# Transfer Functions

## What is a transfer function?

Transfer functions become very important when we want to describe the acoustic properties of a violin since they allow us to actually “see” the resonances of the instrument and thus its unique acoustic profile. We could also refer to the shape of the transfer function as the “resonance profile” of an instrument. Every violin, viola and cello has its own characteristic and unmistakable resonance profile. Just what is a transfer function and how do we go about measuring it? measuring a transfer function

Fig.: Electronic hammer and acceleration sensor for measuring a transfer function of a violin. The electronic hammer contains a small force measurement cell that is used to measure the fluctuation over time and magnitude of the introduced force F. The acceleration sensor measures the vibration response a. The sensor has a mass of only 0.5g.The transfer function (or frequency response function, FRF) shows us how a violin responds when it is made to vibrate. If the instrument is made to vibrate by a short impulse, it will respond to this stimulus with all of its resonance (intrinsic vibrations). If we wish to determine the FRF, we must measure the impulse excitation (force F) as well as the response (vibration acceleration a). Then, we take the quotient of the response a and the excitation F:

FRF=a(f)/F(f).

The short excitation pulse will have a length that is less than a thousandth of a second (the exact timing is measured using a digital signal processor).

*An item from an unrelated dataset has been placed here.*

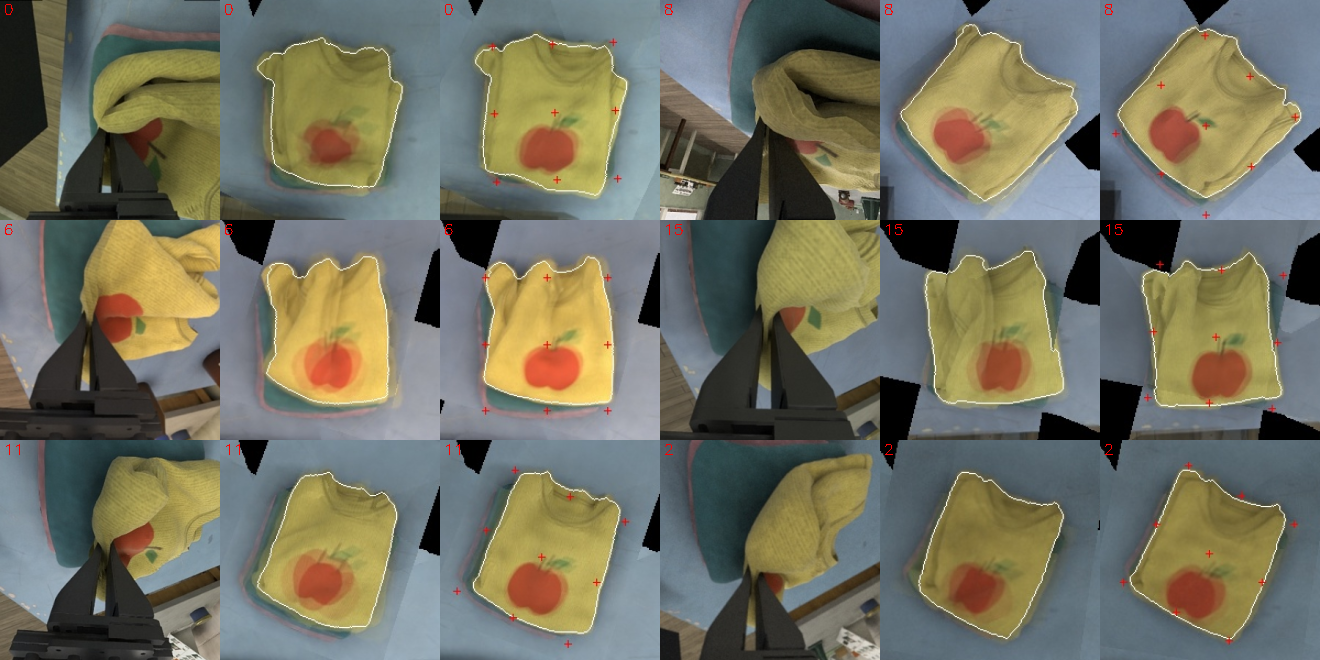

When viewed in the frequency domain, this short impulse contains all of the frequencies that are needed to excite the instrument.
If the instrument is excited at its resonant frequencies, then a small force F will suffice to produce a large vibration acceleration a. This is due to the fact that at its resonant frequencies the violin is very “mobile” in dynamic terms. We can recognize this large “resonance mobility” by noting the correspondingly large transfer factor a/F. Accordingly, the “resonance profile” has a resonance peak here.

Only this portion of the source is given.